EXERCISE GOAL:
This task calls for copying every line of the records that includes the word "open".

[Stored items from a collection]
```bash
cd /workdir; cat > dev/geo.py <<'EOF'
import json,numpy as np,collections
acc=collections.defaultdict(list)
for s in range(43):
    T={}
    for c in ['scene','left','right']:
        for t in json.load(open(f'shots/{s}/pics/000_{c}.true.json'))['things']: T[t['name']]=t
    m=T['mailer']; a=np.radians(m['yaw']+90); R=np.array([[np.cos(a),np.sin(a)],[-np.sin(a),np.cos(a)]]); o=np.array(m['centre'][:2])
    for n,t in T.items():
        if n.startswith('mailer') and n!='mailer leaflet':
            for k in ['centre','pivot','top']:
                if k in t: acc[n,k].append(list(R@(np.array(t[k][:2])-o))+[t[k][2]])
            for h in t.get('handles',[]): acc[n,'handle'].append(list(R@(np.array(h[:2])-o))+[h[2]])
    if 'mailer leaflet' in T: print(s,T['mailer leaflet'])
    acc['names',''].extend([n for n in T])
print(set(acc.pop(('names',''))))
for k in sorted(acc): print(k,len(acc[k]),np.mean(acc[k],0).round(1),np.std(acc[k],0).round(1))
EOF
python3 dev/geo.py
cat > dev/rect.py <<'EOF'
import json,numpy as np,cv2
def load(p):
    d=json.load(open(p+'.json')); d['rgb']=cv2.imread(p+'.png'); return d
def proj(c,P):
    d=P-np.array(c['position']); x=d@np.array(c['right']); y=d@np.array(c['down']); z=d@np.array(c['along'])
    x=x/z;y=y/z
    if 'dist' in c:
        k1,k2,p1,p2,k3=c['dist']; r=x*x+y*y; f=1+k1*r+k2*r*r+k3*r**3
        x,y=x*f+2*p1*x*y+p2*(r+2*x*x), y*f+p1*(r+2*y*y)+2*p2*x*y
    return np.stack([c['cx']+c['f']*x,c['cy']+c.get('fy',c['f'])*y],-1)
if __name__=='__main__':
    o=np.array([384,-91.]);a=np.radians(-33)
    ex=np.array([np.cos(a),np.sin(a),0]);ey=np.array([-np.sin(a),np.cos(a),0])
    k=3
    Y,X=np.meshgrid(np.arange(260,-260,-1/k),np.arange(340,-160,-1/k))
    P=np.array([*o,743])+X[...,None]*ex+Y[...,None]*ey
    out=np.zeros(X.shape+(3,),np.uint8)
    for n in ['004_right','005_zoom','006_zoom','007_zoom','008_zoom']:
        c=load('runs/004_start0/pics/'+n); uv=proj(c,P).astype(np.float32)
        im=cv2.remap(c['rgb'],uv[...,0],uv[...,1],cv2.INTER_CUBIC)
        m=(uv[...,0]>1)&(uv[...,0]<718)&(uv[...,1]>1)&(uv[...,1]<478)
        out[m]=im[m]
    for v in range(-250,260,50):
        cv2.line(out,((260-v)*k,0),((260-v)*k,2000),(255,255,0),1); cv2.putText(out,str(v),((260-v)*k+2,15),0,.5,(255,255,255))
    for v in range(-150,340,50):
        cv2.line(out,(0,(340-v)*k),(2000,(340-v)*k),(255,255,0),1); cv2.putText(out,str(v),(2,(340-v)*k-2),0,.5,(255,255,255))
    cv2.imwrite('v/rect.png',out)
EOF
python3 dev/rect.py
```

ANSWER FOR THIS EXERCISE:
        for t in json.load(open(f'shots/{s}/pics/000_{c}.true.json'))['things']: T[t['name']]=t
    d=json.load(open(p+'.json')); d['rgb']=cv2.imread(p+'.png'); return d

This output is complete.